Having been a lead strategist and project manager for both native and hybrid app initiatives using numerous frameworks, I believe AppGyver is leading the pack in hybrid app innovation. Notable benefits:
- Data Binding. Steroids’ handling of data integration is impressive. Using the web-based app, Steroids has out-of-the-box support for built.io, Parse or integration with any REST API, all with a point-and-click UI. AppGyver also offers a sandbox data service for bootstrapping your apps.
- Build Distribution. As mentioned earlier, distributing pre-release builds is easy. If you have non-technical test users, you’ll have them setup and running in no time.
- Not just a framework or a compiler. Most other hybrid app solutions are either UI frameworks or platforms with a concentration on native API support and compiling. AppGyver is a well-conceived, language-agnostic platform with considerations for UI, data integration, distribution and deployment with considerable support for bolt-in components and plug-ins.

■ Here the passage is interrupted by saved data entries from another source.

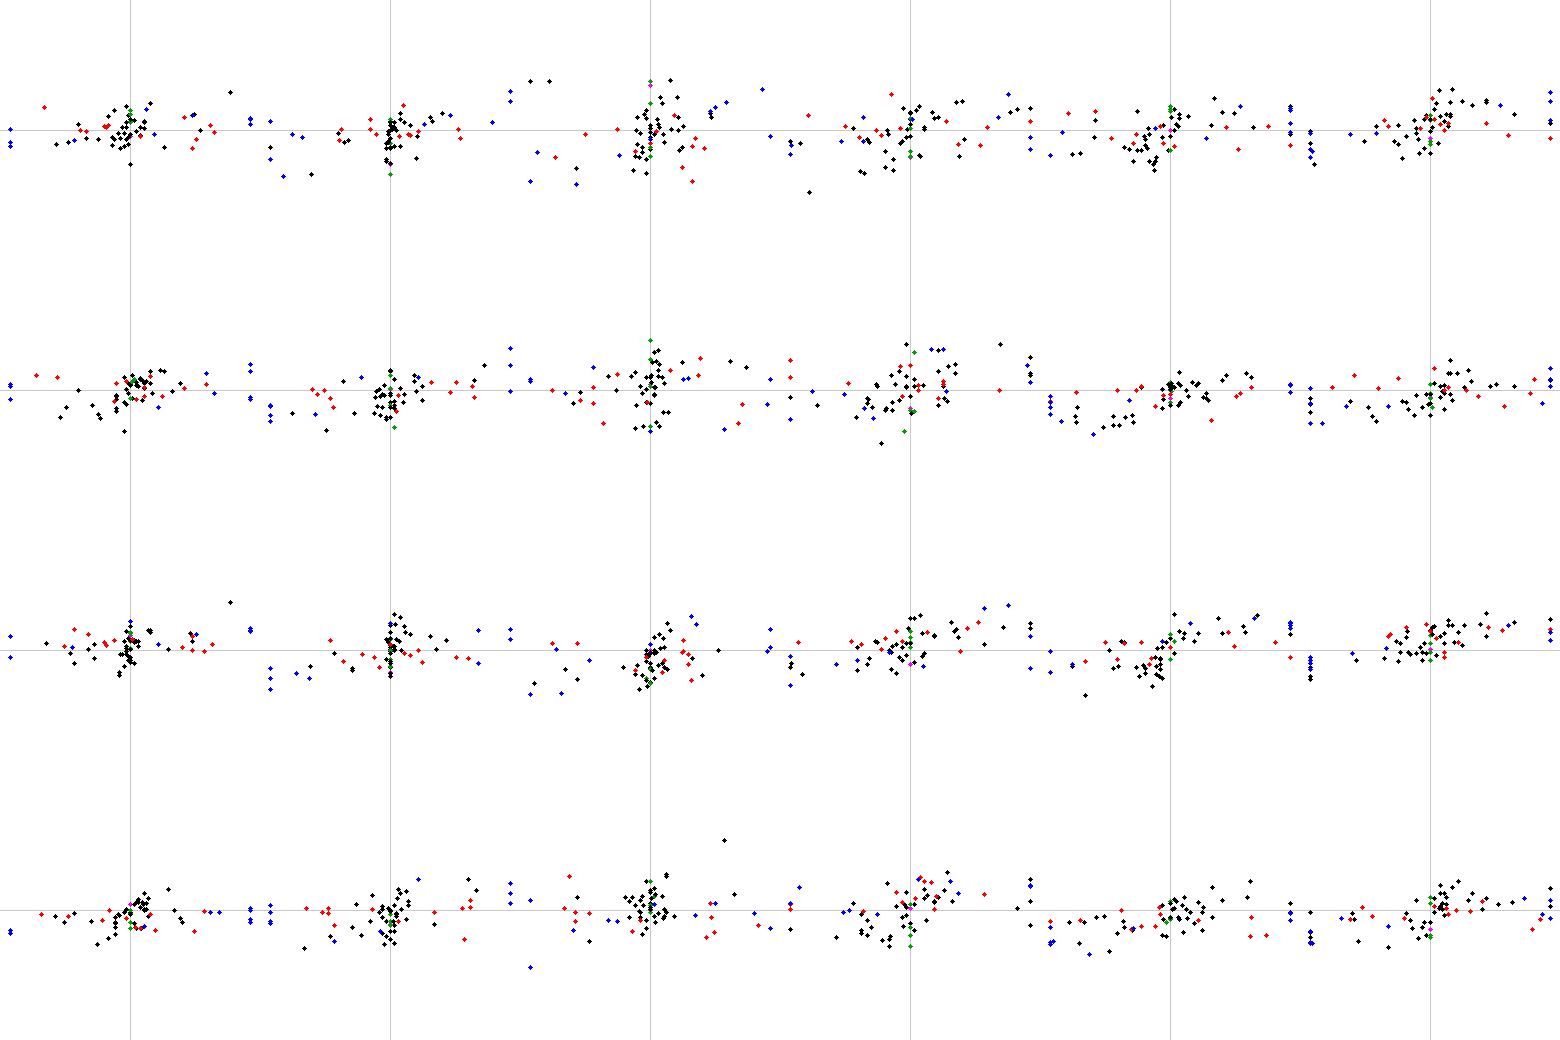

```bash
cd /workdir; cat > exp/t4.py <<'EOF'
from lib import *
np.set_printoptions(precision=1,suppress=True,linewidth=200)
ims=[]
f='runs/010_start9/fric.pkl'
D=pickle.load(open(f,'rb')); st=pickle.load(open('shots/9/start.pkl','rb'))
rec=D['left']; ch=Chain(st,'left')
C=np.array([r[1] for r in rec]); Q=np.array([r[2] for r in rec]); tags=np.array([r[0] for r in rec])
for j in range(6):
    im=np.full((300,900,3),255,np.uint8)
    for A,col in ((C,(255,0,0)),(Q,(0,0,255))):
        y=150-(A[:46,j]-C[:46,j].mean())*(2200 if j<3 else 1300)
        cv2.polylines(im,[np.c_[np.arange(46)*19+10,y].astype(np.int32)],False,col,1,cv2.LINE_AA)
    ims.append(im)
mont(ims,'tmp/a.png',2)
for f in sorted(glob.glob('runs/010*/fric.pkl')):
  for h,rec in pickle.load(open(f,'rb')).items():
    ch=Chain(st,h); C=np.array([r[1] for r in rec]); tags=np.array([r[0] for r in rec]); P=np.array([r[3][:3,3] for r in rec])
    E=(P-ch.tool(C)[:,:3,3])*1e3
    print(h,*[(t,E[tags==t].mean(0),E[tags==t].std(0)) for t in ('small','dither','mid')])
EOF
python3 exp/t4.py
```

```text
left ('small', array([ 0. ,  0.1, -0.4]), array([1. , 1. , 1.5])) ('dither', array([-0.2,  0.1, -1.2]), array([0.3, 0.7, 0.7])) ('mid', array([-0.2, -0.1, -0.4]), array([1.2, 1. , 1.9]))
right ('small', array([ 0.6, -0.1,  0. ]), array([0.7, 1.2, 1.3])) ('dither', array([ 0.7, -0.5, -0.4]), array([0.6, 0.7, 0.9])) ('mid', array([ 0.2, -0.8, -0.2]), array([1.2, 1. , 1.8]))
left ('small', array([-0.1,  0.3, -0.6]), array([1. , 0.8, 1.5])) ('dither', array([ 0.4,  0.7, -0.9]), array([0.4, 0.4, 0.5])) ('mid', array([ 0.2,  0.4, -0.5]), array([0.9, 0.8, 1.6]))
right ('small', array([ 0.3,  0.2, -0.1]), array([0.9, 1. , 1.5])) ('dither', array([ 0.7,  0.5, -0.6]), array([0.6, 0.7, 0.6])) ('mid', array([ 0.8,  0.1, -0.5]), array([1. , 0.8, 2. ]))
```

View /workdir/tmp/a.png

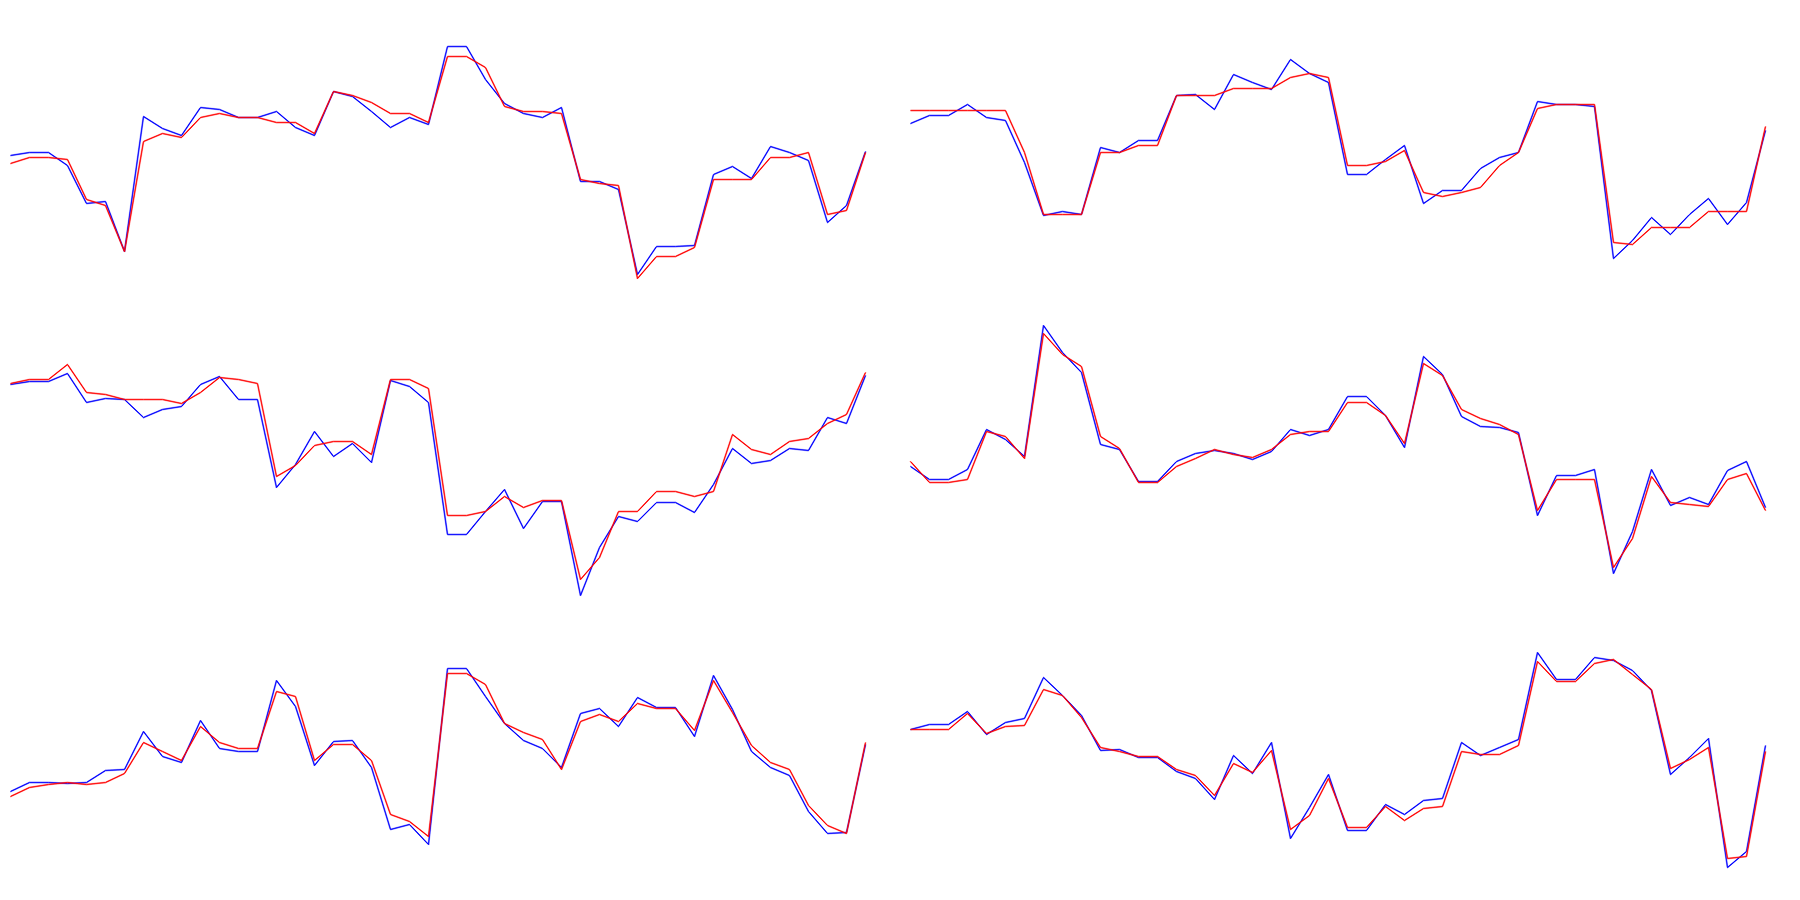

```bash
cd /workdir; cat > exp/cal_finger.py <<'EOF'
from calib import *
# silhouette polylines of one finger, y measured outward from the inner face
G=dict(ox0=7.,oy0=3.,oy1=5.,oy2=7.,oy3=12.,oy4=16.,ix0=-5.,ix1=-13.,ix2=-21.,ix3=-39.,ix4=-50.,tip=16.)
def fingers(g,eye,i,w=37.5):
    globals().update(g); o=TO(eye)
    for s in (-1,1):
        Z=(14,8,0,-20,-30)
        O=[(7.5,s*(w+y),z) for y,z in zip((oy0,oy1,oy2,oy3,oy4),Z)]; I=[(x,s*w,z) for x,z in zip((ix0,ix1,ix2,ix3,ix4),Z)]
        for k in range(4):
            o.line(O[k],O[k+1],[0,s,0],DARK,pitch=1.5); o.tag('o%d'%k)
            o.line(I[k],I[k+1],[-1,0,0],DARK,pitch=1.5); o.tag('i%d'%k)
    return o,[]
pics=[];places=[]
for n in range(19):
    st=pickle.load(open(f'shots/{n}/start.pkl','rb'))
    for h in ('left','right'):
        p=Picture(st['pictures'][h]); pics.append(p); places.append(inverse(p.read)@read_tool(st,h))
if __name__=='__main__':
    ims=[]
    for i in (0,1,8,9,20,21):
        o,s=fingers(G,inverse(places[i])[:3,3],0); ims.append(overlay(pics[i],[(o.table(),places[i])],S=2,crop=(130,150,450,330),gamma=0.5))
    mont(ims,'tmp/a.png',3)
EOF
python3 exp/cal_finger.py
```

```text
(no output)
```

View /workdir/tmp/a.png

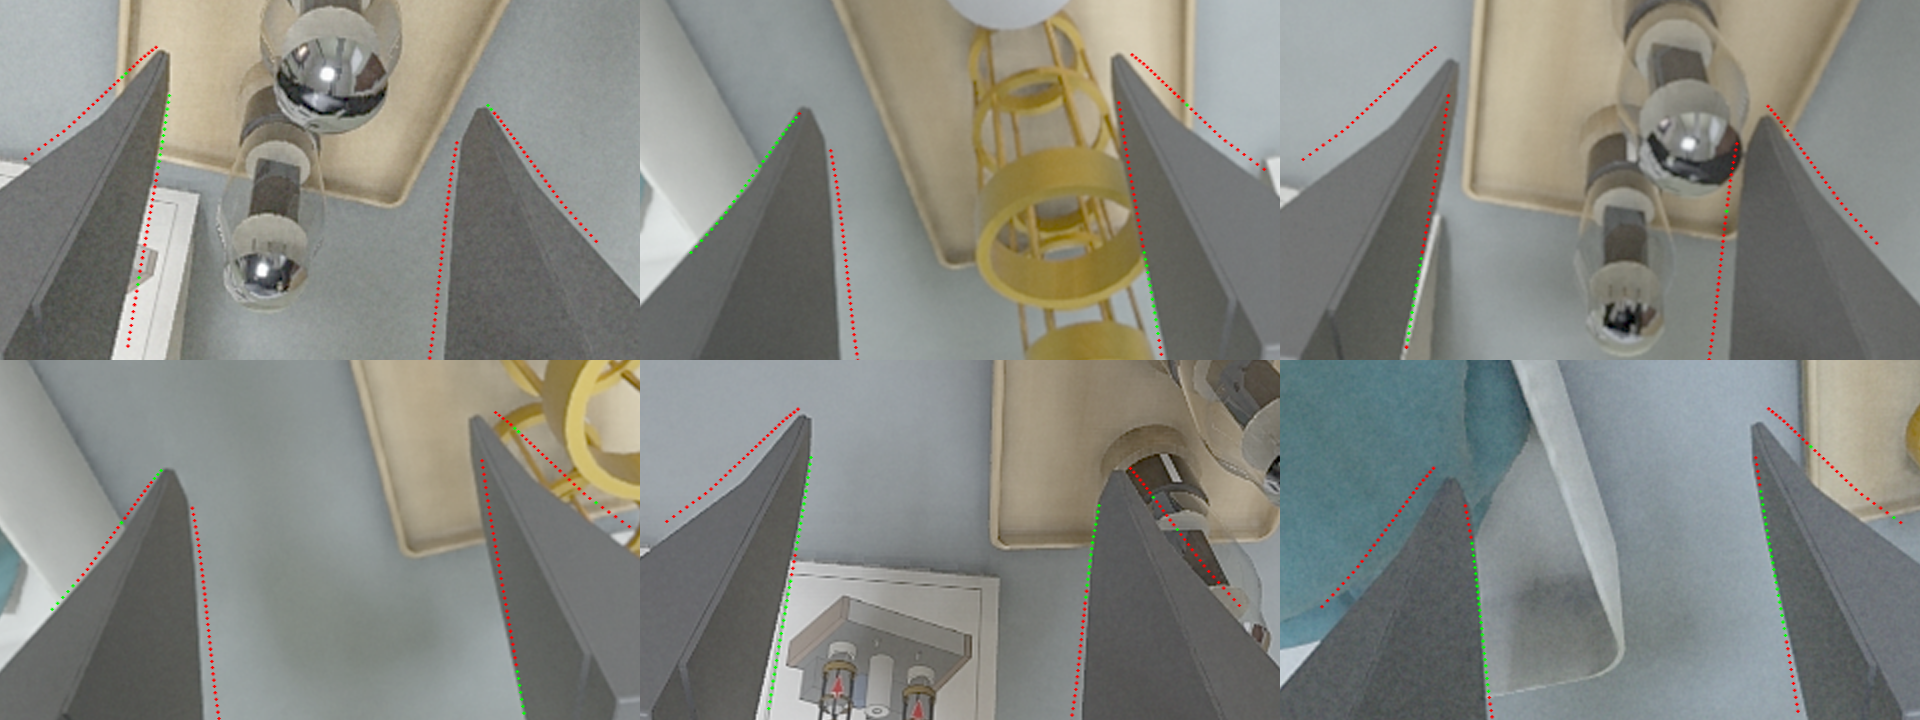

- Native Performance. Hybrid apps are often criticized for lacking both native feel and performance, especially when dealing with transitions between views and animations. I find Steroid apps to be performant and nearly indistinguishable from native. You can see for yourself by looking at their directory of user-submitted apps or via AppGyver’s curated showcase.
- Seamless hand-off between Composer and Steroids. All code generated with Composer is downloadable and conforms with Steroids.
I don’t have a lot of criticism of AppGyver. Where the platform lacks polish it makes up for in functionality. A few thoughts:
- Visual limitations in Composer. If you’re obsessive about visual control, Composer is somewhat limiting. That stated, it’s one of the nicest GUI based apps builders I’ve ever seen.
- Error Handling. Logs are captured via the browser-based management part of Steroids. While presented well, I hope AppGyver concentrates on improving warnings, errors and debug logs to be more developer-friendly and easier to pinpoint why something might not be working.
- Everything is free—for now? AppGyver’s Platform is completely free. They offer add-ons and cloud services for $199 a year, including integration with services such as Facebook, Urban Airship push notifications, Oauth and GPS. Should they need to pivot on their pricing model it may mean the platform ceases to be free or some features will be removed as premium add-ons. Of course, this is the risk of using any free platform.
If you’re fluent in AngularJS or another JS MVC, you’ll feel right at home with AppGyver. If not, Composer is a viable option—either as a way to bootstrap your app idea and finish it off using Steroids, or to build your app idea from concept to finished product. With a short setup time, formidable data handling, easy distribution and native-like performance, there’s no reason not to give AppGyver’s offerings a try.